Improvável que uma mulher desse à luz numa estrebaria e colocasse seu
Menino envolvido em trapos numa manjedoura, no rigor do inverno da
Judéia. A data de 25 de dezembro era indicada por bem outro motivo.
Naquele dia, mais em uma província do império, menos em outra, mas
afinal em todo o império romano, celebrava-se o deus Mithra. Este era
uma encarnação do sol, mais exatamente o Sol Oriens ou Sol Nascente. Em
Mithra adorava-se o astro-rei porque, vencido e sepultado em cada
anoitecer, ele era bastante forte e soberano para renascer cada manhã,
vivo, radioso, iluminador e fecundante, gerador de vida.
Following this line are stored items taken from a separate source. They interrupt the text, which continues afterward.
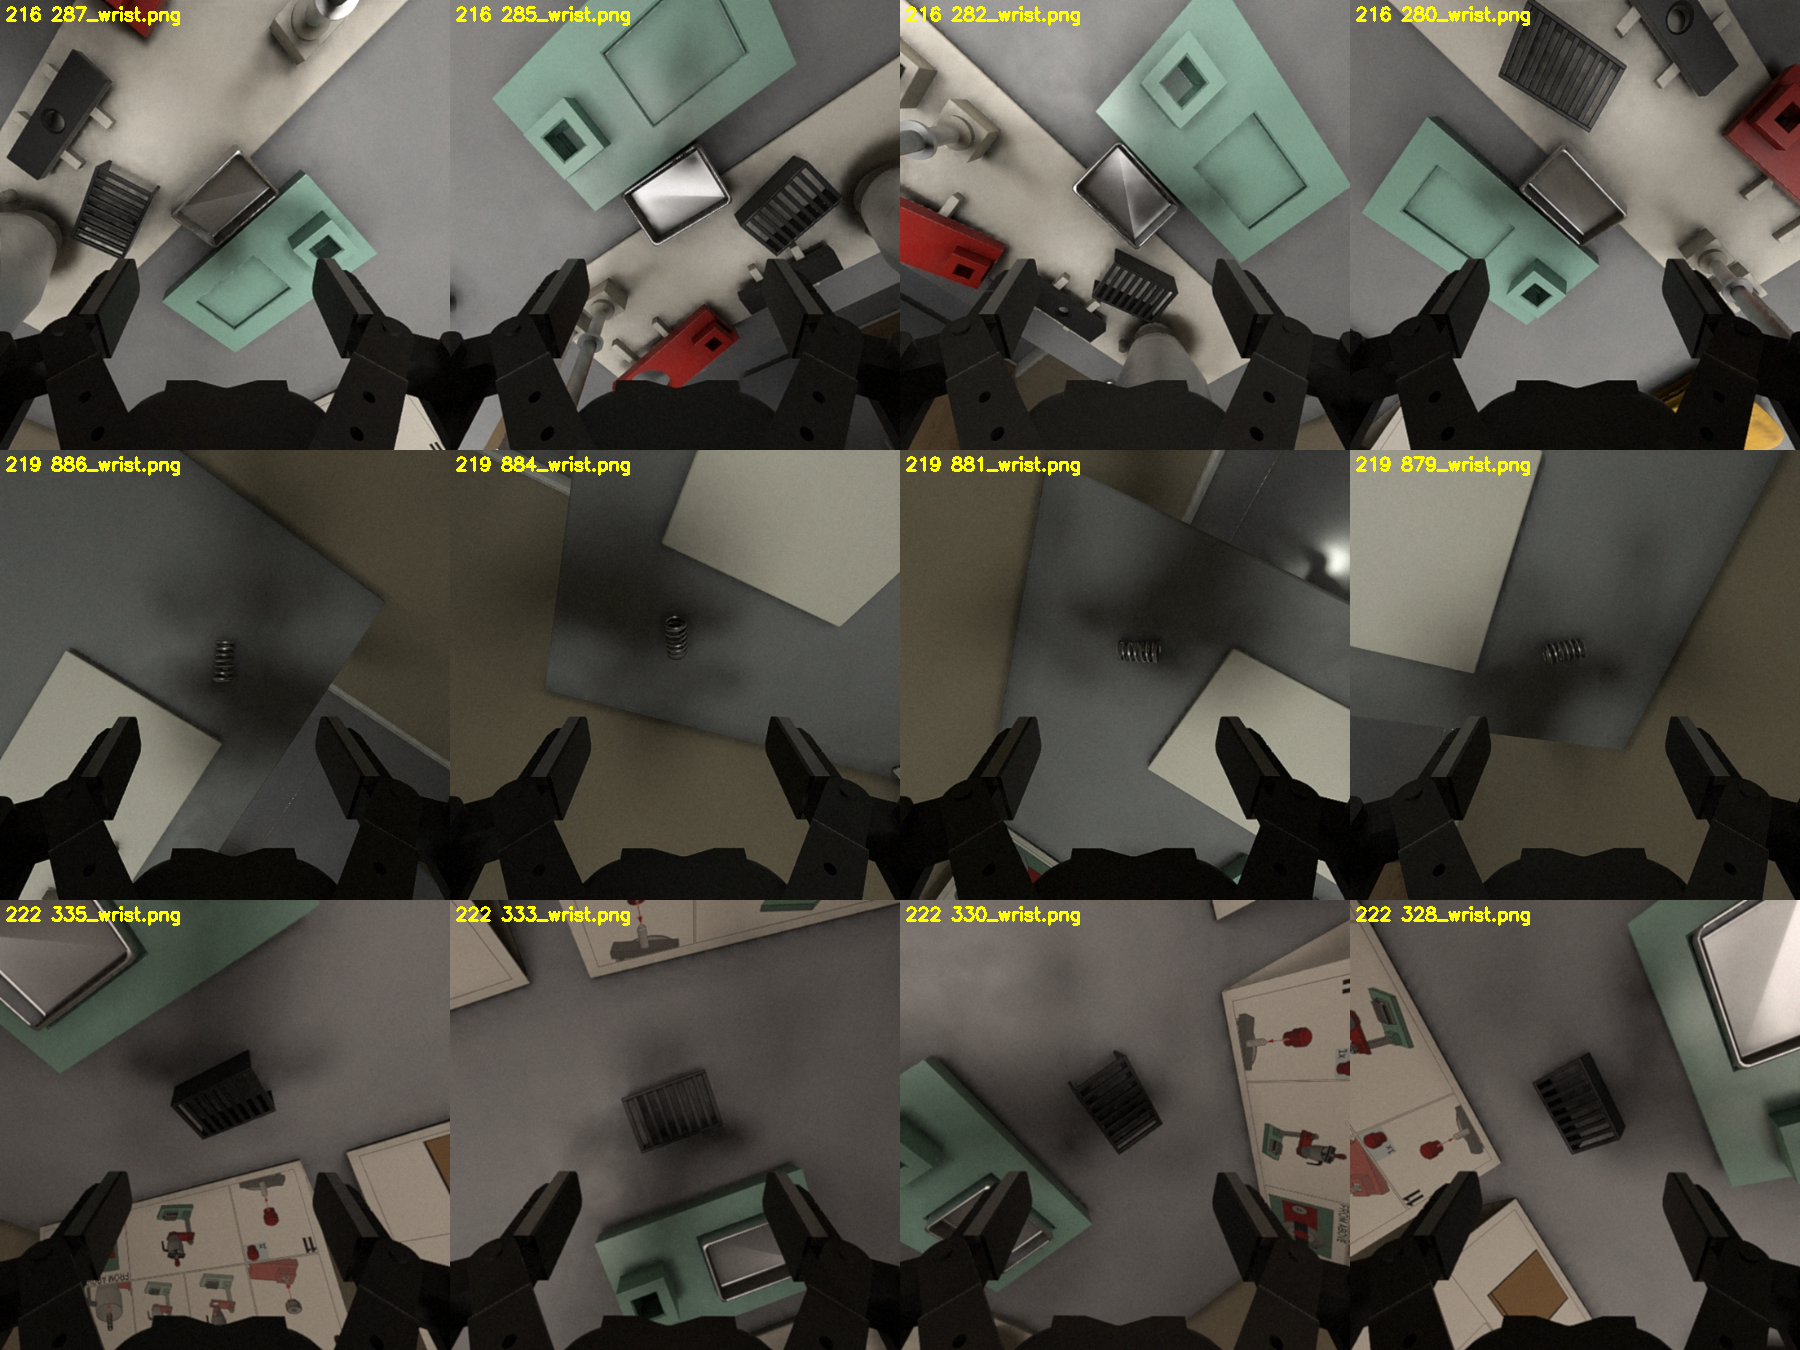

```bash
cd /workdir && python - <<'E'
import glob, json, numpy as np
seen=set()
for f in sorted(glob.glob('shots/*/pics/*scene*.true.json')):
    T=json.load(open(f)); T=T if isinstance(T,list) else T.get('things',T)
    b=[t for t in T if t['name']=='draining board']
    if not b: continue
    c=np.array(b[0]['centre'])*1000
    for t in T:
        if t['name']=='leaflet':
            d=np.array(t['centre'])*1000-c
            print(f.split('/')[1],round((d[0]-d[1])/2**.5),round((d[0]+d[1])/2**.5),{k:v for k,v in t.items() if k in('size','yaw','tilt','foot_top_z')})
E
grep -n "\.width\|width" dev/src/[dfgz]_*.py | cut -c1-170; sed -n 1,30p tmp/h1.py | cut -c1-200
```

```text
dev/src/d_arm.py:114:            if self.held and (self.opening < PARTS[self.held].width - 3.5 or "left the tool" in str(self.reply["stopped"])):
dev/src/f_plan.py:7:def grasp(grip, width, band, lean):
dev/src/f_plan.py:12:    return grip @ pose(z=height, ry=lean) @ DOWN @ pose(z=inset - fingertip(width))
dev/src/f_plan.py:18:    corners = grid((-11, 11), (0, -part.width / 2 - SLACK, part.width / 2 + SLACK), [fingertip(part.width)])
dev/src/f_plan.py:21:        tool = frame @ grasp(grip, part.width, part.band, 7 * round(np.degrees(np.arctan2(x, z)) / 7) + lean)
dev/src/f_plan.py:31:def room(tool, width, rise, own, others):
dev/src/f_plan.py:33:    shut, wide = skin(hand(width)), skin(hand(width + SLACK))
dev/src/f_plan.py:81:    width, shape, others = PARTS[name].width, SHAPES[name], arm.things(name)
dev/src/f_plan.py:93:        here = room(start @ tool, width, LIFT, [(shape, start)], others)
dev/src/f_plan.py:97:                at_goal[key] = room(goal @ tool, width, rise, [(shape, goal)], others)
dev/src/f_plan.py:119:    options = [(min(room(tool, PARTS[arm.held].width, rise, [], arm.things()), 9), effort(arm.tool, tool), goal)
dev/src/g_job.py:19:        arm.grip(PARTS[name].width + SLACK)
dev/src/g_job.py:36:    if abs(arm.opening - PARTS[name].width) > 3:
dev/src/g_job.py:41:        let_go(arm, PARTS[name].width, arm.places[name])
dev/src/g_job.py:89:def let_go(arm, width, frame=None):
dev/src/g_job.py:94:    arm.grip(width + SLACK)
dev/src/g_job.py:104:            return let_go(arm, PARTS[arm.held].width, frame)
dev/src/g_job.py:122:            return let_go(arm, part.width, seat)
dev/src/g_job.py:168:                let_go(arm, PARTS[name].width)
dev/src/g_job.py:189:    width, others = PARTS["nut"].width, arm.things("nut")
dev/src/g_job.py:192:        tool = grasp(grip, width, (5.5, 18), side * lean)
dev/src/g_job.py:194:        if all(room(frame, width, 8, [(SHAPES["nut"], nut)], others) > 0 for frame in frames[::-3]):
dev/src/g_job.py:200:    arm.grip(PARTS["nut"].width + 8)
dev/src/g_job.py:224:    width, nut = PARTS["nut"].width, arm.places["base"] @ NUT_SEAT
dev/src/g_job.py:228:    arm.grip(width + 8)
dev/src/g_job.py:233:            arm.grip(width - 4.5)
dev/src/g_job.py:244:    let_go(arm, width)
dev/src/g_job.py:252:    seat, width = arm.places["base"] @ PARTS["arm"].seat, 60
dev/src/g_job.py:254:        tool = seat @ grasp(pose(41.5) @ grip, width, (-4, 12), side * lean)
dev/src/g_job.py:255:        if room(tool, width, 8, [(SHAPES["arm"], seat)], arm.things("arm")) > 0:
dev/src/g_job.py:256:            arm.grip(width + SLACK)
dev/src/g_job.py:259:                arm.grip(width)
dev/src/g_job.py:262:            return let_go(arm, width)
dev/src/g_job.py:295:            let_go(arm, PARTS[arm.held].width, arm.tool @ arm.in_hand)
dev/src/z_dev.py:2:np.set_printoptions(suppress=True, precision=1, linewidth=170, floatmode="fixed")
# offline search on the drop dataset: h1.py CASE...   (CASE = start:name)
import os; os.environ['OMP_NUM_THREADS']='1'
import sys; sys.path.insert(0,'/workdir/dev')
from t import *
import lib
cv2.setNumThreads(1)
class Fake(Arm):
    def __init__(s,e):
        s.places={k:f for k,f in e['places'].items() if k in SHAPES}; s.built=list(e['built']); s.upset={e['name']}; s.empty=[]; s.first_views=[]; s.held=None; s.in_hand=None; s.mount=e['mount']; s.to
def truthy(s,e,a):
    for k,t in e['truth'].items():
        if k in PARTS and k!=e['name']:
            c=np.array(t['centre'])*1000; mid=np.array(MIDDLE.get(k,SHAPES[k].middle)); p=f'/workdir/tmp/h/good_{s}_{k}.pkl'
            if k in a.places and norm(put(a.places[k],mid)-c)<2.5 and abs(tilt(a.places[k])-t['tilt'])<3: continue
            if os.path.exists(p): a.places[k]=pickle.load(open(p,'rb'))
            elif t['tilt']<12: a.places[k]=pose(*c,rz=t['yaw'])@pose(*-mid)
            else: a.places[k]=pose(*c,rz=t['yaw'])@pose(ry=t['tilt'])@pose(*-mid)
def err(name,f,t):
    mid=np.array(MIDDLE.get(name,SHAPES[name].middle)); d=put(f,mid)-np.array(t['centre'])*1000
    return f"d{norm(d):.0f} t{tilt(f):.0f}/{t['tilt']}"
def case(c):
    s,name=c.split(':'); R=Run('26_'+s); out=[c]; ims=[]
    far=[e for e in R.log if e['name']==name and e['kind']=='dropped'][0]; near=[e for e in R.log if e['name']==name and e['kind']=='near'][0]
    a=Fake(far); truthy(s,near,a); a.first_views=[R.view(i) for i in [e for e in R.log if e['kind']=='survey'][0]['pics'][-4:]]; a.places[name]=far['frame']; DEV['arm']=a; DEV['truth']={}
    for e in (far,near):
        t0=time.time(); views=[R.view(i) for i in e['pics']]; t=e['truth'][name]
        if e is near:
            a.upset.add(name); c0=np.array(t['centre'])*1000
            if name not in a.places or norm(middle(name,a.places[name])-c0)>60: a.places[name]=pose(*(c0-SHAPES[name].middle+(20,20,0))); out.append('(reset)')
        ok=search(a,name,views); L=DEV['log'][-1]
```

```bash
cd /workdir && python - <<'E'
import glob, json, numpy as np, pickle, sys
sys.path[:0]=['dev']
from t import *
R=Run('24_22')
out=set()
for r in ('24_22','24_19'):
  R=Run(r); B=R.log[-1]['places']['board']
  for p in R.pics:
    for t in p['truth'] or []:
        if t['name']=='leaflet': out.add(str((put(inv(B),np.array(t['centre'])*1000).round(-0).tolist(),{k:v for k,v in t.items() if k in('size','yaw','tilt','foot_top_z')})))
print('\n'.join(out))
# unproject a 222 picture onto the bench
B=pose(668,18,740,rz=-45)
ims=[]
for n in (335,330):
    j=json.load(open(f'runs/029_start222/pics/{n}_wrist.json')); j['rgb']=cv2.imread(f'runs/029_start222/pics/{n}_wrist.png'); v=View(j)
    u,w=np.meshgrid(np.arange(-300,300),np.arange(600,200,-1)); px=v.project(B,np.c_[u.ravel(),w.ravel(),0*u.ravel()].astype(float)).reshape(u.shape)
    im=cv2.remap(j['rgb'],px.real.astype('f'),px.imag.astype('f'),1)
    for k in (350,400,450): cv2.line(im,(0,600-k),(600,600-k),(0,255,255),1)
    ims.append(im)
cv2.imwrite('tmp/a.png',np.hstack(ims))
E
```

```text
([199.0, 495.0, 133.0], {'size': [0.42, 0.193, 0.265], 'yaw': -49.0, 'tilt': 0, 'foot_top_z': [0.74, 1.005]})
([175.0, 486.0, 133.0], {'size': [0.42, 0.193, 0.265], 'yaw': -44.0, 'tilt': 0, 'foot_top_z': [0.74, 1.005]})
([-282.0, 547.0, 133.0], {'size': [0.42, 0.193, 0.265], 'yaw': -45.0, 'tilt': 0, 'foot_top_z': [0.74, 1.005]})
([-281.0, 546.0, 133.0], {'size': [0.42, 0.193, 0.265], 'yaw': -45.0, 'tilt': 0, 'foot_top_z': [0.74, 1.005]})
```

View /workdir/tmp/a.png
Com absoluta
naturalidade, os cristãos transferiram para Jesus Cristo os atributos de
verdadeiro Sol Oriens e puseram-se a festejar, a 25 de dezembro, o seu
sempre antigo e sempre novo nascimento. Sol Oriens. Ele é chamado numa
das antífonas de O’, na liturgia das vésperas, alguns dias antes do
Natal.
Quando, numa época um tanto diluída no tempo e, portanto, não
rigorosamente definida, um tempo chamado do Advento, foi instituído
antes do Natal, como a Quaresma precede a Páscoa, ficou ainda mais
evidente um certo caráter pascal na figura do Sol Oriens, ou Sol que
ressurge cada manhã após cada noite de Paixão. Assim Natal e Páscoa se
entrelaçam na celebração litúrgica do Mistério de Cristo.
Não faltaram épocas em que, segundo tendências da piedade popular, o
aspecto que mais se acentuou no Natal foi o da pobreza de um Messias
nascido numa estrebaria, na periferia de Belém, pequeno burgo na
periferia de um minúsculo país de pouca importância ao lado das grandes
potências de então. Foi também o aspecto da pequenez e fragilidade da
criança nascida de Maria de Nazaré. Este aspecto é profundamente
bíblico: “Ele, rico como era, se rebaixou e tomou a condição de
escravo”, Ele “se esvazou”. O contraste manifestado nestas expressões
empresta grande força ao Mistério do Natal. Os males de um consumismo
desenfreado não deveriam esgotar essa força. Para usar a palavra de
Machado de Assis, não deveria mudar o Natal, neste sentido. Pois é
graças a esta concepção do Natal que o mistério da Encarnação e do Natal
explica o mistério dos Homens e de cada homem.
Feliz Natal e um ano novo pleno de prosperidade e felicidade, e que
todos os seus sonhos e desejos se realizem.